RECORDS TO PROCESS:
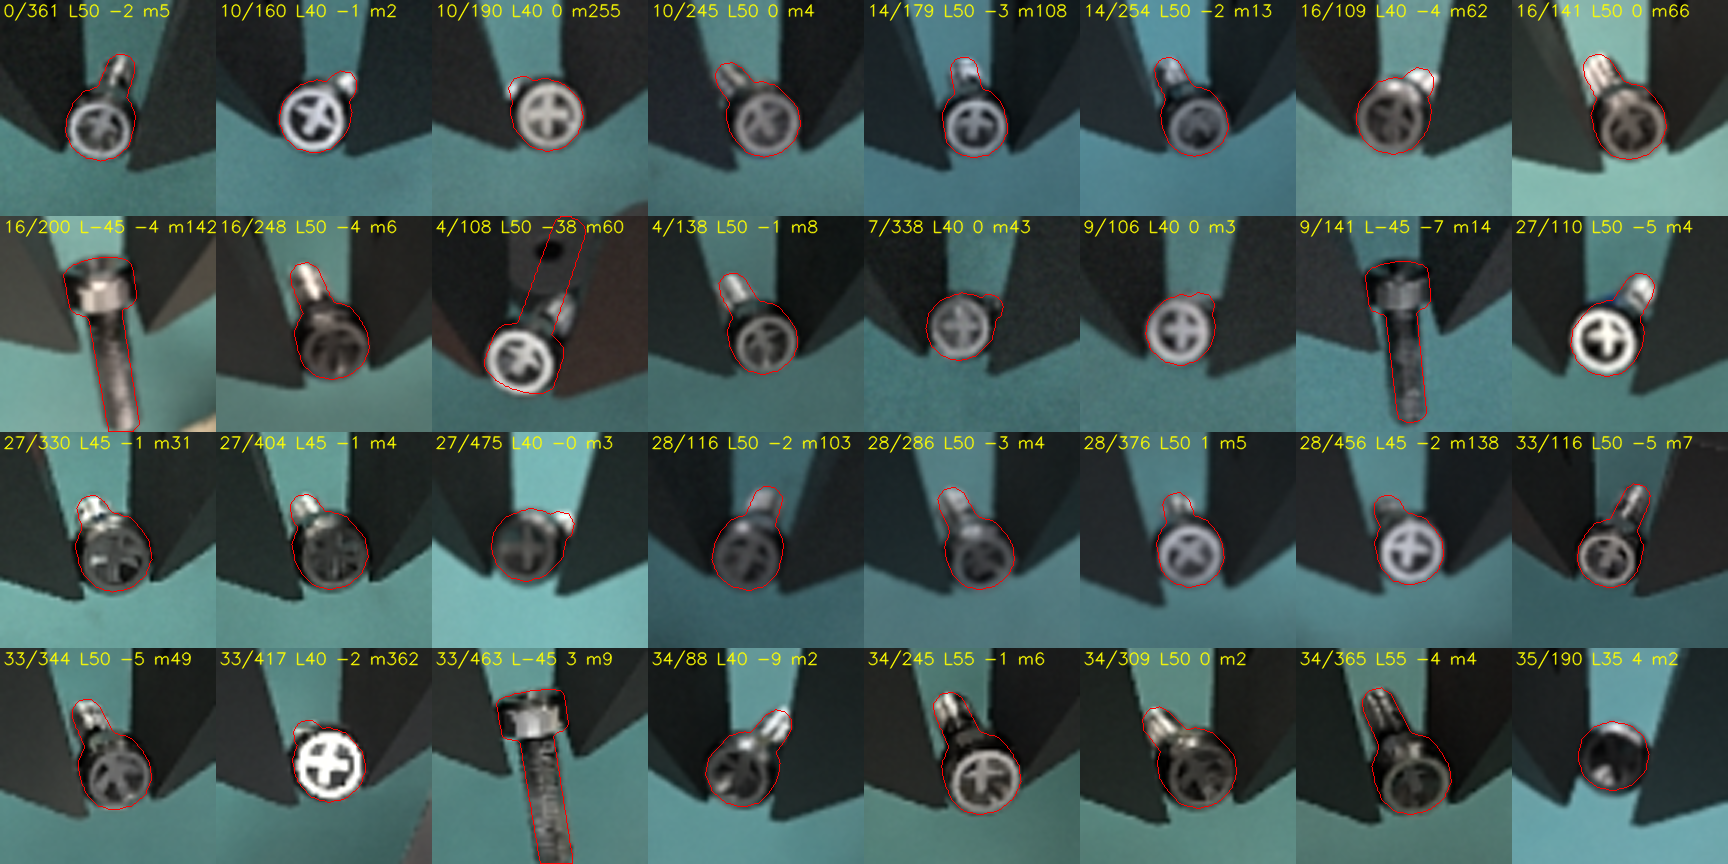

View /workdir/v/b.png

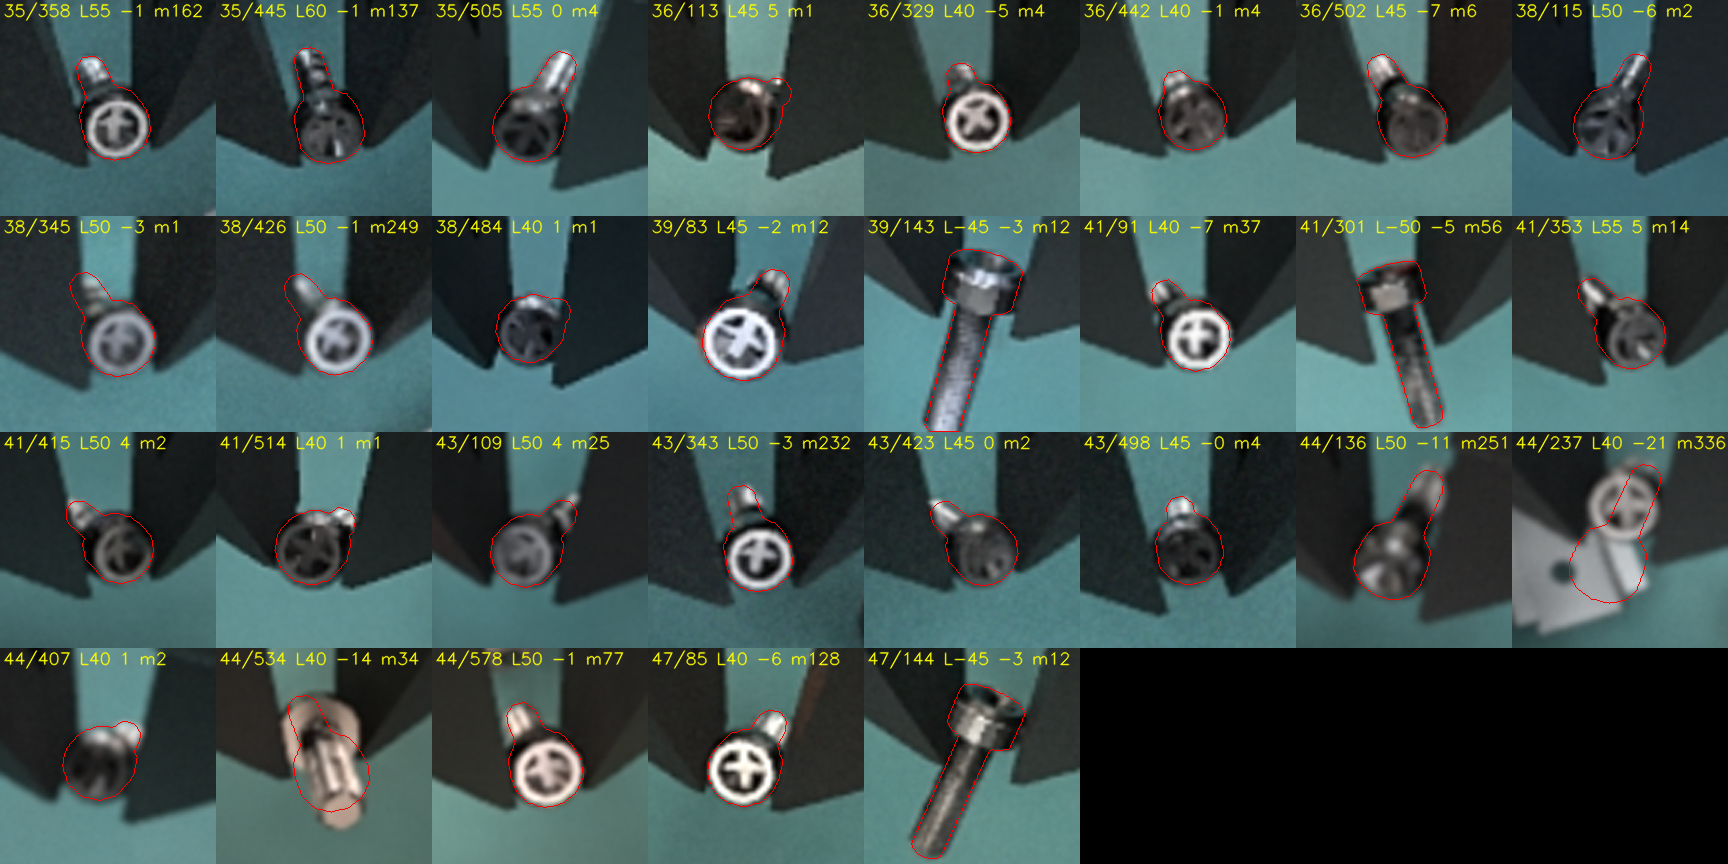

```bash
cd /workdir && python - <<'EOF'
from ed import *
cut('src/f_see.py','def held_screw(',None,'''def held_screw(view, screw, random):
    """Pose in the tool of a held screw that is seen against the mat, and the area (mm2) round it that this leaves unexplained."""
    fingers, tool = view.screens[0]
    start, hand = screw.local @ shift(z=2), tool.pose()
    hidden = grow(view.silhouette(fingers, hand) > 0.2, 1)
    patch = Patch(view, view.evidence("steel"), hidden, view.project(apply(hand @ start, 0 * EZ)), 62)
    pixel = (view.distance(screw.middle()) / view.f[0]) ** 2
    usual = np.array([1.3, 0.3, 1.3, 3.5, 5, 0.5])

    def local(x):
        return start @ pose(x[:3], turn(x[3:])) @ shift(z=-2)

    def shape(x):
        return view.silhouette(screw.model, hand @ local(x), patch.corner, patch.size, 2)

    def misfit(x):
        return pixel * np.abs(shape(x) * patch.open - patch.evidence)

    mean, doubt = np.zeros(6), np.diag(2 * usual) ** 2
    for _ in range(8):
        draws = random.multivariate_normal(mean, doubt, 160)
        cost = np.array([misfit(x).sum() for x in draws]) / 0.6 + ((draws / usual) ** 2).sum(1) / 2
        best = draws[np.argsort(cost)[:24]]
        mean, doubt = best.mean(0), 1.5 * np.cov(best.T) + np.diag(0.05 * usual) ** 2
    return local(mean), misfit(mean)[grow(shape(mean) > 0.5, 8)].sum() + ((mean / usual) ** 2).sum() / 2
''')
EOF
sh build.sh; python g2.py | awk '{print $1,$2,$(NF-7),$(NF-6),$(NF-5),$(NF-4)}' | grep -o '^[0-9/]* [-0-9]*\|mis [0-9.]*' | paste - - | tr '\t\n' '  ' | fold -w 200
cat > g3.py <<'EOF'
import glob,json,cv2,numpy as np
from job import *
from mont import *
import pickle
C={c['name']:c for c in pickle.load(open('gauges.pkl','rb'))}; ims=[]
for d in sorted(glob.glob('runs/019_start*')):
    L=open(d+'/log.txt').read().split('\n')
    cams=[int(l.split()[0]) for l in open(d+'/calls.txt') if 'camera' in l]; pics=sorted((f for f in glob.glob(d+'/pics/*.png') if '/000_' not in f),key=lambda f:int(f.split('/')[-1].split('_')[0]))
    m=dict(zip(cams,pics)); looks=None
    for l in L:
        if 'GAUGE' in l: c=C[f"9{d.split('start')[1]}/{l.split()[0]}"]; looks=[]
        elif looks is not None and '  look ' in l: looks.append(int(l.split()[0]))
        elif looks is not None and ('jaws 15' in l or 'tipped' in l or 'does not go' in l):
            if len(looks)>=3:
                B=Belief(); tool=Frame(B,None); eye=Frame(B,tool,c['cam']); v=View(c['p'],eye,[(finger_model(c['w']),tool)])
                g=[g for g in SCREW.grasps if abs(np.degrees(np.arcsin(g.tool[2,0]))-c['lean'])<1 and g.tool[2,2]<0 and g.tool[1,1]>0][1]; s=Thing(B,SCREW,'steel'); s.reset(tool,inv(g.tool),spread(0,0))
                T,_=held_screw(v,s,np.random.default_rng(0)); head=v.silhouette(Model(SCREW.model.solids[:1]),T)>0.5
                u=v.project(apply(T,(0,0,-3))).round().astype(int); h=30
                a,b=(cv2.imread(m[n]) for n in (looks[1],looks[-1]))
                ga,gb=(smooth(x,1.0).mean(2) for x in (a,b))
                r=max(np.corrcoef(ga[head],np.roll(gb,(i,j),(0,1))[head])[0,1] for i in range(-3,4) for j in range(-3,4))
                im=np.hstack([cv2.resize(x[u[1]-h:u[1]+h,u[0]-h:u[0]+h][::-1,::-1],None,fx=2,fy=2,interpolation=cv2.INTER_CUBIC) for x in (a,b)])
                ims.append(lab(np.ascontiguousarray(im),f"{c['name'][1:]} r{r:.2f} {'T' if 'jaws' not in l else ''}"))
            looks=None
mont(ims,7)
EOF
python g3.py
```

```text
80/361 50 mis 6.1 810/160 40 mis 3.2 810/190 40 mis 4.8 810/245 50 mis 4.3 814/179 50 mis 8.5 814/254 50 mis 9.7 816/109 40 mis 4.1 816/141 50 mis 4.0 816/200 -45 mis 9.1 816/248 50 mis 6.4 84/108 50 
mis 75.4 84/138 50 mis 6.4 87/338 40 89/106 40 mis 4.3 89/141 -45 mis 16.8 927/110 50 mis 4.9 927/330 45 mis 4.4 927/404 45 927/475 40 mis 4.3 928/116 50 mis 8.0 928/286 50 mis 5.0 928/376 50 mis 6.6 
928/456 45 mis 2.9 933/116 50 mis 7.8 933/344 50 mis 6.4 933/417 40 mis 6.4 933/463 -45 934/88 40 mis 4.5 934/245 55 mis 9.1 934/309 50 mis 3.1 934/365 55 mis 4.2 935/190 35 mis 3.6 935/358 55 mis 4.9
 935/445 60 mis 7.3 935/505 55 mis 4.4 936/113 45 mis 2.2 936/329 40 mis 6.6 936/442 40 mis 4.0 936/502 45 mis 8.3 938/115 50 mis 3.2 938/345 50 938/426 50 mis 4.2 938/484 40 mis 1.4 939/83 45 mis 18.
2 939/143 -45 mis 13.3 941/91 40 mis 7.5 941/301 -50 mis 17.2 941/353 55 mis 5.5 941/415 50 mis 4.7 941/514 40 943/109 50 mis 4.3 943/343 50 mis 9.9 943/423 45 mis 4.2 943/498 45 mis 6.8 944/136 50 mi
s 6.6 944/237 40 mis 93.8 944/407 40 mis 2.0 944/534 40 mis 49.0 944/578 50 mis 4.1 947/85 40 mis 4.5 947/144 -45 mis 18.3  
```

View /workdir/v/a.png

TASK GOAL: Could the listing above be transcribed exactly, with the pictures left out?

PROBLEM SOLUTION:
View /workdir/v/b.png


```bash
cd /workdir && python - <<'EOF'
from ed import *
cut('src/f_see.py','def held_screw(',None,'''def held_screw(view, screw, random):
    """Pose in the tool of a held screw that is seen against the mat, and the area (mm2) round it that this leaves unexplained."""
    fingers, tool = view.screens[0]
    start, hand = screw.local @ shift(z=2), tool.pose()
    hidden = grow(view.silhouette(fingers, hand) > 0.2, 1)
    patch = Patch(view, view.evidence("steel"), hidden, view.project(apply(hand @ start, 0 * EZ)), 62)
    pixel = (view.distance(screw.middle()) / view.f[0]) ** 2
    usual = np.array([1.3, 0.3, 1.3, 3.5, 5, 0.5])

    def local(x):
        return start @ pose(x[:3], turn(x[3:])) @ shift(z=-2)

    def shape(x):
        return view.silhouette(screw.model, hand @ local(x), patch.corner, patch.size, 2)

    def misfit(x):
        return pixel * np.abs(shape(x) * patch.open - patch.evidence)

    mean, doubt = np.zeros(6), np.diag(2 * usual) ** 2
    for _ in range(8):
        draws = random.multivariate_normal(mean, doubt, 160)
        cost = np.array([misfit(x).sum() for x in draws]) / 0.6 + ((draws / usual) ** 2).sum(1) / 2
        best = draws[np.argsort(cost)[:24]]
        mean, doubt = best.mean(0), 1.5 * np.cov(best.T) + np.diag(0.05 * usual) ** 2
    return local(mean), misfit(mean)[grow(shape(mean) > 0.5, 8)].sum() + ((mean / usual) ** 2).sum() / 2
''')
EOF
sh build.sh; python g2.py | awk '{print $1,$2,$(NF-7),$(NF-6),$(NF-5),$(NF-4)}' | grep -o '^[0-9/]* [-0-9]*\|mis [0-9.]*' | paste - - | tr '\t\n' '  ' | fold -w 200
cat > g3.py <<'EOF'
import glob,json,cv2,numpy as np
from job import *
from mont import *
import pickle
C={c['name']:c for c in pickle.load(open('gauges.pkl','rb'))}; ims=[]
for d in sorted(glob.glob('runs/019_start*')):
    L=open(d+'/log.txt').read().split('\n')
    cams=[int(l.split()[0]) for l in open(d+'/calls.txt') if 'camera' in l]; pics=sorted((f for f in glob.glob(d+'/pics/*.png') if '/000_' not in f),key=lambda f:int(f.split('/')[-1].split('_')[0]))
    m=dict(zip(cams,pics)); looks=None
    for l in L:
        if 'GAUGE' in l: c=C[f"9{d.split('start')[1]}/{l.split()[0]}"]; looks=[]
        elif looks is not None and '  look ' in l: looks.append(int(l.split()[0]))
        elif looks is not None and ('jaws 15' in l or 'tipped' in l or 'does not go' in l):
            if len(looks)>=3:
                B=Belief(); tool=Frame(B,None); eye=Frame(B,tool,c['cam']); v=View(c['p'],eye,[(finger_model(c['w']),tool)])
                g=[g for g in SCREW.grasps if abs(np.degrees(np.arcsin(g.tool[2,0]))-c['lean'])<1 and g.tool[2,2]<0 and g.tool[1,1]>0][1]; s=Thing(B,SCREW,'steel'); s.reset(tool,inv(g.tool),spread(0,0))
                T,_=held_screw(v,s,np.random.default_rng(0)); head=v.silhouette(Model(SCREW.model.solids[:1]),T)>0.5
                u=v.project(apply(T,(0,0,-3))).round().astype(int); h=30
                a,b=(cv2.imread(m[n]) for n in (looks[1],looks[-1]))
                ga,gb=(smooth(x,1.0).mean(2) for x in (a,b))
                r=max(np.corrcoef(ga[head],np.roll(gb,(i,j),(0,1))[head])[0,1] for i in range(-3,4) for j in range(-3,4))
                im=np.hstack([cv2.resize(x[u[1]-h:u[1]+h,u[0]-h:u[0]+h][::-1,::-1],None,fx=2,fy=2,interpolation=cv2.INTER_CUBIC) for x in (a,b)])
                ims.append(lab(np.ascontiguousarray(im),f"{c['name'][1:]} r{r:.2f} {'T' if 'jaws' not in l else ''}"))
            looks=None
mont(ims,7)
EOF
python g3.py
```

```text
80/361 50 mis 6.1 810/160 40 mis 3.2 810/190 40 mis 4.8 810/245 50 mis 4.3 814/179 50 mis 8.5 814/254 50 mis 9.7 816/109 40 mis 4.1 816/141 50 mis 4.0 816/200 -45 mis 9.1 816/248 50 mis 6.4 84/108 50 
mis 75.4 84/138 50 mis 6.4 87/338 40 89/106 40 mis 4.3 89/141 -45 mis 16.8 927/110 50 mis 4.9 927/330 45 mis 4.4 927/404 45 927/475 40 mis 4.3 928/116 50 mis 8.0 928/286 50 mis 5.0 928/376 50 mis 6.6 
928/456 45 mis 2.9 933/116 50 mis 7.8 933/344 50 mis 6.4 933/417 40 mis 6.4 933/463 -45 934/88 40 mis 4.5 934/245 55 mis 9.1 934/309 50 mis 3.1 934/365 55 mis 4.2 935/190 35 mis 3.6 935/358 55 mis 4.9
 935/445 60 mis 7.3 935/505 55 mis 4.4 936/113 45 mis 2.2 936/329 40 mis 6.6 936/442 40 mis 4.0 936/502 45 mis 8.3 938/115 50 mis 3.2 938/345 50 938/426 50 mis 4.2 938/484 40 mis 1.4 939/83 45 mis 18.
2 939/143 -45 mis 13.3 941/91 40 mis 7.5 941/301 -50 mis 17.2 941/353 55 mis 5.5 941/415 50 mis 4.7 941/514 40 943/109 50 mis 4.3 943/343 50 mis 9.9 943/423 45 mis 4.2 943/498 45 mis 6.8 944/136 50 mi
s 6.6 944/237 40 mis 93.8 944/407 40 mis 2.0 944/534 40 mis 49.0 944/578 50 mis 4.1 947/85 40 mis 4.5 947/144 -45 mis 18.3  
```

View /workdir/v/a.png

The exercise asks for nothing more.